This is a disease discovered in the USA and only the chicken is naturally infected. The virus can remain latent (dormant) in the chicken for several months.

How common?

Unfortunately it is getting more so as people mix hens from different sources without quarantining them. The airborne route of transmission is the commonest. Beware of sales and auctions.


Respiratory signs are more severe in young chicks with growth retardation, and the reproductive problems are usually caused by very early exposure to the virus. A coronavirus is the cause which may locate in the respiratory or reproductive tract or the kidneys. Infection may not show symptoms or may show respiratory signs which last only a few days, or reproduction disease, mainly mis-shapen, wrinkly or shell-less eggs with watery whites.


Direct airborne transmission from the respiratory tract is most common but infected faeces can spread the virus and equipment is also implicated in transmission.
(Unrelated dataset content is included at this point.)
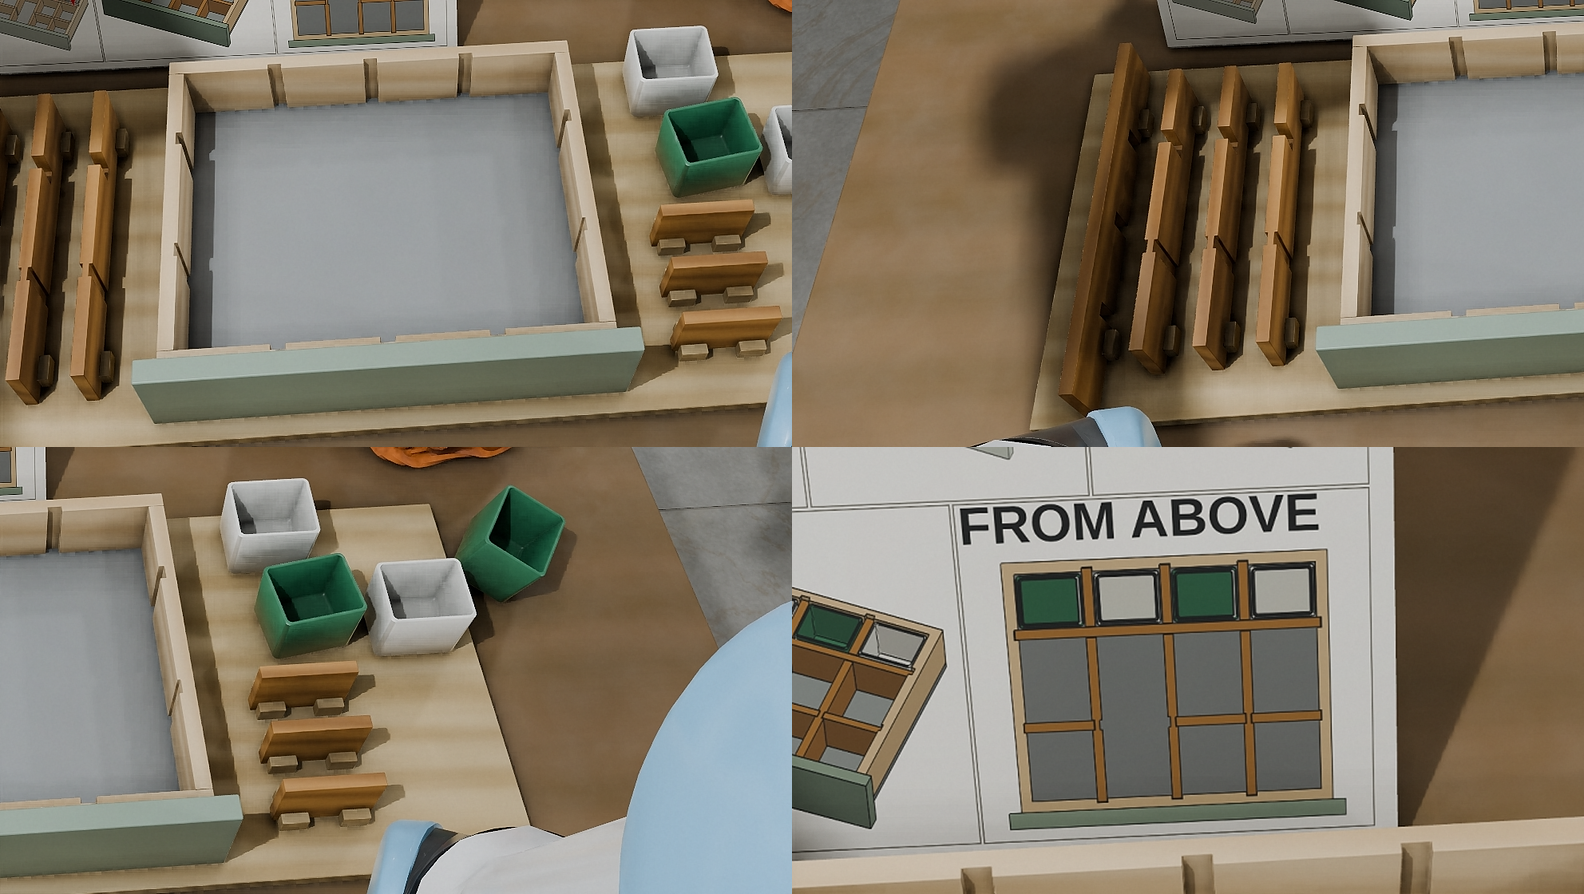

The infection spreads rapidly in 1-3 days. If no other disease is present (especially mycoplasma) then the respiratory signs can last 10-14 days. A hen laying mis-shapen eggs may be shedding the virus.


Supportive treatment of antibiotics in the respiratory stage will prevent pathogenic bacteria multiplying. There is no treatment once the shell gland is affected.


If hens are kept regularly wormed, properly fed and with minimal stress, they may not succumb to the virus. A short respiratory problem is a warning sign. If action is taken early, the virus may not cause a shell problem.